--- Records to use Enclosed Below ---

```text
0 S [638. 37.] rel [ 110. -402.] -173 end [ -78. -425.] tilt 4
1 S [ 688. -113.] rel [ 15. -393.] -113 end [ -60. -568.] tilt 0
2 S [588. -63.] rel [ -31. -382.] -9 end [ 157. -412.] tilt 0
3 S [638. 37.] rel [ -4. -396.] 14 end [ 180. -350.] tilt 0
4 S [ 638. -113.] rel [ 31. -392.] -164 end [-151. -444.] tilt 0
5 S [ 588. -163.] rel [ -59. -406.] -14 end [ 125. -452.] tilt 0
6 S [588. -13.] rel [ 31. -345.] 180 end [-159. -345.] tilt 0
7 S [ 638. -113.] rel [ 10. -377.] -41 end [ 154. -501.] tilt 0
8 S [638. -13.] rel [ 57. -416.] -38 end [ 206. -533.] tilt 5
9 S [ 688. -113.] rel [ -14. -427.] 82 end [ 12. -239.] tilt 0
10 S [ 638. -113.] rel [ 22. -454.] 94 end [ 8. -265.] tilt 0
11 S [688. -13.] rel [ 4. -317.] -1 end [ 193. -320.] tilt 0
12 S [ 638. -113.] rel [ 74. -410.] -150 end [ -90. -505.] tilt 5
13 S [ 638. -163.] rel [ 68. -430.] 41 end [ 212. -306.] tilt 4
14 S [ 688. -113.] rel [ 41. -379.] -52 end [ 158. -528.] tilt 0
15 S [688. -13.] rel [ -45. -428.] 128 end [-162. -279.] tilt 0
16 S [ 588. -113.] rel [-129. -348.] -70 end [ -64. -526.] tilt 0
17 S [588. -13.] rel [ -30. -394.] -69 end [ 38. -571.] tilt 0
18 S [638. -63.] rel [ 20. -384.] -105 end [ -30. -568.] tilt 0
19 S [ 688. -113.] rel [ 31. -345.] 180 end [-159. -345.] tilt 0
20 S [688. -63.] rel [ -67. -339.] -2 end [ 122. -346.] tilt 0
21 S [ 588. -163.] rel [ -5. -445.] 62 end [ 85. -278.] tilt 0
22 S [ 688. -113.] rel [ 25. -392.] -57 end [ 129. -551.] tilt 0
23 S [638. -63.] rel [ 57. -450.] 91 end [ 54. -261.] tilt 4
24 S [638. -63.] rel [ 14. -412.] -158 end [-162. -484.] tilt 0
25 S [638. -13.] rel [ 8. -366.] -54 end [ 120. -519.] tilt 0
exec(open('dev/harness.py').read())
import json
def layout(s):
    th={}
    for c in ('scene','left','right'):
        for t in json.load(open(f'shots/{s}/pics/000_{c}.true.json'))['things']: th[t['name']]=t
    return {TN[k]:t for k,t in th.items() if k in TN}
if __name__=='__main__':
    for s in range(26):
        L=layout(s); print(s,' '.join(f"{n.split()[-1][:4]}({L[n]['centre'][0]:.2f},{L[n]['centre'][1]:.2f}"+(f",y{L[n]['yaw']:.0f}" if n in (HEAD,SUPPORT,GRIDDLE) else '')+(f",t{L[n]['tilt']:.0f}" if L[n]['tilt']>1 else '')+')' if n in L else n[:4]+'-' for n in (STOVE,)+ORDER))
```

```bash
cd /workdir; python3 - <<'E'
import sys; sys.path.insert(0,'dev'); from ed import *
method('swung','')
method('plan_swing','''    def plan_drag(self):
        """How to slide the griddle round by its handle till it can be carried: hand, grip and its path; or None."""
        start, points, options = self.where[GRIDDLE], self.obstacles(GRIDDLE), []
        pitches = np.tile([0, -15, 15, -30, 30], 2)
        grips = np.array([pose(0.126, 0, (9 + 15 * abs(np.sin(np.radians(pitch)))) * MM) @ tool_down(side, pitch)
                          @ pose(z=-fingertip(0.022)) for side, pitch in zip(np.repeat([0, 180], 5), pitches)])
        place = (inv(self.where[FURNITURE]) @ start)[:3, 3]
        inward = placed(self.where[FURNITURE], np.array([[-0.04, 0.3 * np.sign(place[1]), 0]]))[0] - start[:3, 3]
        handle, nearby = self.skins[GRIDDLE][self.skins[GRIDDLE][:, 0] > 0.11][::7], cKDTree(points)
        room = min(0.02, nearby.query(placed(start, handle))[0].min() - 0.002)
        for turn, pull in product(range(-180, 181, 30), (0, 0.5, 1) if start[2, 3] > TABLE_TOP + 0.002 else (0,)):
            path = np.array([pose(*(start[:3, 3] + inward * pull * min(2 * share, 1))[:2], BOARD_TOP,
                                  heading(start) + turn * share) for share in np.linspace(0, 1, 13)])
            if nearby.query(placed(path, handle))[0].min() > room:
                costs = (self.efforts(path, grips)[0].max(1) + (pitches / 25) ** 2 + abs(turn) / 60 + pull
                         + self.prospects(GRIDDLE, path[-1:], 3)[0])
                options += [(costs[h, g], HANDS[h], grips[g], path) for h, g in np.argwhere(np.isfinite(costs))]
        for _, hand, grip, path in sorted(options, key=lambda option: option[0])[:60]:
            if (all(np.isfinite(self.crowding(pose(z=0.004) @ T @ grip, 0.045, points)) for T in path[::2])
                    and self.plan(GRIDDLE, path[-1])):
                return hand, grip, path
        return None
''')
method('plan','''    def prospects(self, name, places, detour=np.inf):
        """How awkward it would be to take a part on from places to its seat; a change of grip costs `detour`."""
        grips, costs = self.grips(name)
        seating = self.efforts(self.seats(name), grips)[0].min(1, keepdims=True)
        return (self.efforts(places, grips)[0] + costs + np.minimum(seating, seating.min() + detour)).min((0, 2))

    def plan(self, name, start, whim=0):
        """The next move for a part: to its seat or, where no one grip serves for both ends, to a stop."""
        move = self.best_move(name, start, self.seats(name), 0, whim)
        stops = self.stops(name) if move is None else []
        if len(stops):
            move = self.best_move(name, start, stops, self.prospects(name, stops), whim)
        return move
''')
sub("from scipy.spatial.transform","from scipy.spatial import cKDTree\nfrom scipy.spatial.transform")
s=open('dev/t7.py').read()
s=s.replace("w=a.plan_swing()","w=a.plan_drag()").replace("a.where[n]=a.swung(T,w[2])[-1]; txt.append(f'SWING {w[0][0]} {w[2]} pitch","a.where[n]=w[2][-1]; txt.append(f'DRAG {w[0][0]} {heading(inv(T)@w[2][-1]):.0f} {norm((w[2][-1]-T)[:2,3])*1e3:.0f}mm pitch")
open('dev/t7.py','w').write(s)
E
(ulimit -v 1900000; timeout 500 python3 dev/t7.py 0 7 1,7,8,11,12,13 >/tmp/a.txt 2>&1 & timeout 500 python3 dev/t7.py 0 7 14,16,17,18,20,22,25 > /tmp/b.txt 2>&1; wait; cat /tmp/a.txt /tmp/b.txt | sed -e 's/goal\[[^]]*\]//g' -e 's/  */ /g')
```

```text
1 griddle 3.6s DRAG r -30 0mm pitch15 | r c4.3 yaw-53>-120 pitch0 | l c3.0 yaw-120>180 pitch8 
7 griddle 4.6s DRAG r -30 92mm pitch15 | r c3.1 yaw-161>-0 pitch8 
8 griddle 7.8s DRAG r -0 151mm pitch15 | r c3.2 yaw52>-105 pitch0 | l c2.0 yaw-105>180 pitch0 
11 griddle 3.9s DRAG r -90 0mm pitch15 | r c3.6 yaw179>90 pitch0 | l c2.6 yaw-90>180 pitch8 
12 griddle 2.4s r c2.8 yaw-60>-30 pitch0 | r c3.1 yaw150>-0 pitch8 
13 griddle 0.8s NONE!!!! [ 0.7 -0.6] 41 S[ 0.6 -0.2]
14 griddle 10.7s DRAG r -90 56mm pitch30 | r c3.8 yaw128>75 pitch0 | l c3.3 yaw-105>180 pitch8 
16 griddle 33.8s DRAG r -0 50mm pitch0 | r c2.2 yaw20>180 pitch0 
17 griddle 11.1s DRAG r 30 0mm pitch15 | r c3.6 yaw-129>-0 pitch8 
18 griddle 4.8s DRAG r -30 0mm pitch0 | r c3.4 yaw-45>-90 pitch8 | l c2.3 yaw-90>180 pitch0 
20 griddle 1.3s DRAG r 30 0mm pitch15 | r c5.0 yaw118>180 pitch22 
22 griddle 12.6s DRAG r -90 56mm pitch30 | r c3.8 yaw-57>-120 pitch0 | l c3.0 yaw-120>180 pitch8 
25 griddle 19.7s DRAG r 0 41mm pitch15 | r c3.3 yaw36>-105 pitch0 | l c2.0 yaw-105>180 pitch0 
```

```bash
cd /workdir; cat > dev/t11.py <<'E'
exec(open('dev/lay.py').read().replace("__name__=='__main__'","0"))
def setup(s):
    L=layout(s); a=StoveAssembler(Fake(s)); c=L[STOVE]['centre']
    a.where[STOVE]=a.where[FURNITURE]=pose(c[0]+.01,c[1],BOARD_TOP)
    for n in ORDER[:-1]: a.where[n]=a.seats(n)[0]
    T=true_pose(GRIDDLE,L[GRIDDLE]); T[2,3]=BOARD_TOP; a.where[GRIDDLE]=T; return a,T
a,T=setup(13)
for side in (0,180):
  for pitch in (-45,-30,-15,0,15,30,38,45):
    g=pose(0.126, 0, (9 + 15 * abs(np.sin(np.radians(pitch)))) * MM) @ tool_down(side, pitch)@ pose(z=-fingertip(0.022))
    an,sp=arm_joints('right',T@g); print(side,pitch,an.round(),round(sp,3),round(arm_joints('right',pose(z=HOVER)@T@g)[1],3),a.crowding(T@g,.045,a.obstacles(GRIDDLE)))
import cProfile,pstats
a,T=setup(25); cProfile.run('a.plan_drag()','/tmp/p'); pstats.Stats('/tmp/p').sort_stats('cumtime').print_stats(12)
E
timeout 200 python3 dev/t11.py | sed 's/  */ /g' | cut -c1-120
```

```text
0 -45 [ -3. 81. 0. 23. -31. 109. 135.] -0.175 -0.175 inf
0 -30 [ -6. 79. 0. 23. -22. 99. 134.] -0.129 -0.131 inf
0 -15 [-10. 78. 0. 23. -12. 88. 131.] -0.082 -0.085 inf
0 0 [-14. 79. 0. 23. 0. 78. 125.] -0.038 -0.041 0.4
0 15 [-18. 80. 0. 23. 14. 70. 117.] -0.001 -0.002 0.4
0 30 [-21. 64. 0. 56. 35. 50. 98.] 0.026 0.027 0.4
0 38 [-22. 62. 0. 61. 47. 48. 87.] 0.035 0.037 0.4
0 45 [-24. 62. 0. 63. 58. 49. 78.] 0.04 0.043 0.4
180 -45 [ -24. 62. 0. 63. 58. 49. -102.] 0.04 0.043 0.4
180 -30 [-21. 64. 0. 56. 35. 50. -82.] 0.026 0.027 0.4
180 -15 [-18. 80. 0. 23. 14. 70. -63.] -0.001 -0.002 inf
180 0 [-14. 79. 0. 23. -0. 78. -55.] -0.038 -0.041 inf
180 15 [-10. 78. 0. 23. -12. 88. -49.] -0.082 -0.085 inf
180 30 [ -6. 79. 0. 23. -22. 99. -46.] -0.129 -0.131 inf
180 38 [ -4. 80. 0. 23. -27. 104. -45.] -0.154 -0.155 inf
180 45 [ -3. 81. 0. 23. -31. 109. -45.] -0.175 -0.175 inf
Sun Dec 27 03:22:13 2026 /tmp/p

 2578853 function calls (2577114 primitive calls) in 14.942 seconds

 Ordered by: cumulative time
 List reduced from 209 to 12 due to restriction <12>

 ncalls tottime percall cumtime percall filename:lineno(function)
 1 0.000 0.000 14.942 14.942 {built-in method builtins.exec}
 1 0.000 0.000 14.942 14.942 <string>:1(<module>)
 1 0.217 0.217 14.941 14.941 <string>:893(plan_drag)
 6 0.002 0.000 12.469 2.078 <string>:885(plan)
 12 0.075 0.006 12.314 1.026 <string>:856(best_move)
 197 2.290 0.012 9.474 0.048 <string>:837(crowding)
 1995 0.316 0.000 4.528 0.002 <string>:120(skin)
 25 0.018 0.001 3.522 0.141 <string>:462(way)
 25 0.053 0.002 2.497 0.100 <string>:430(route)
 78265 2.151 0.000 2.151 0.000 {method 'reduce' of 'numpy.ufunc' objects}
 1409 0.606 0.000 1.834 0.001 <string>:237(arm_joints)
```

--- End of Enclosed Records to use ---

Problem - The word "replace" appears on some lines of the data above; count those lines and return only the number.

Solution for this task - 2